A Howard County Historical Commission marker preserves the history of this nondescript building at 121 Main Street in downtown Big Spring, the first permanent building constructed in what was then a rowdy frontier village of tents, shacks, and lean-tos by Big Spring's most legendary citizen: The Seventh Earl of Aylesford, who came to Big Spring from Warwickshire England.

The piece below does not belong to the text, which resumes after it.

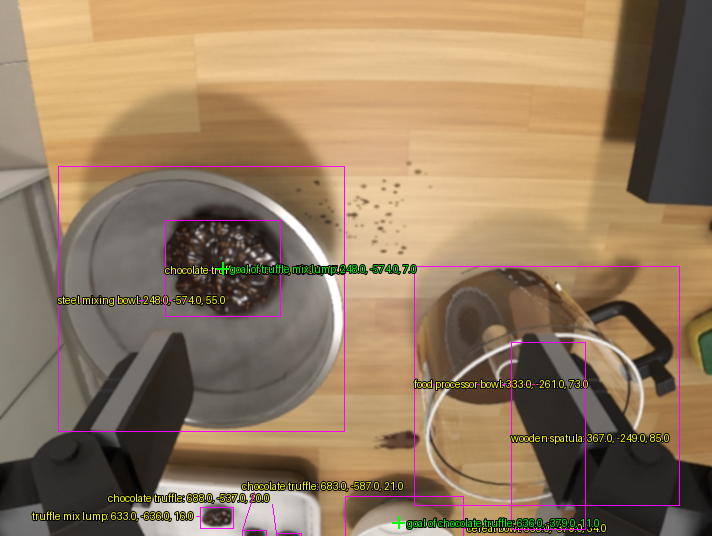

The marker reads as follows:
"A HISTORICAL BIG SPRING MEAT MARKET
In 1884, a most unlikely fellow bought a lot and had built on it a structure of naïve limestone to house Big Spring’s first meat market. Joseph Heneage Finch, the Seventh Earl of Aylesford, Warwickshire, England (forced out of his country in the wake of a divorce scandal) went on a hunting and investment expedition in the West Texas area. He set up one of his headquarters in Big Spring, and, being very particular about the source and quality of his meat, had in his retinue his own butcher, Von Paussen, who performed this service for him and for the public in the stone structure at what is now called 121 Main Street, the first permanent masonry building in Big Spring.. An immense marble slab covered the counter.
The Earl’s preference in meat was mutton. While sheep outnumbered cattle in this western frontier village, the natives did not butcher them, so the earl had an unlimited supply for himself and his English brothers, friends, and servants.
The generous and amiable “Judge”, as he was locally known, died January 13, 1886, at the age of thirty-five from excessive drinking. His body was returned to England for burial. His brief two years in Big Spring were legendary, ad he is remembered with great esteem.
The inventory of the estate of the Earl of Aylesford included, among other properties, “One meat market, $1800.” In later years the storefront was faced with brick."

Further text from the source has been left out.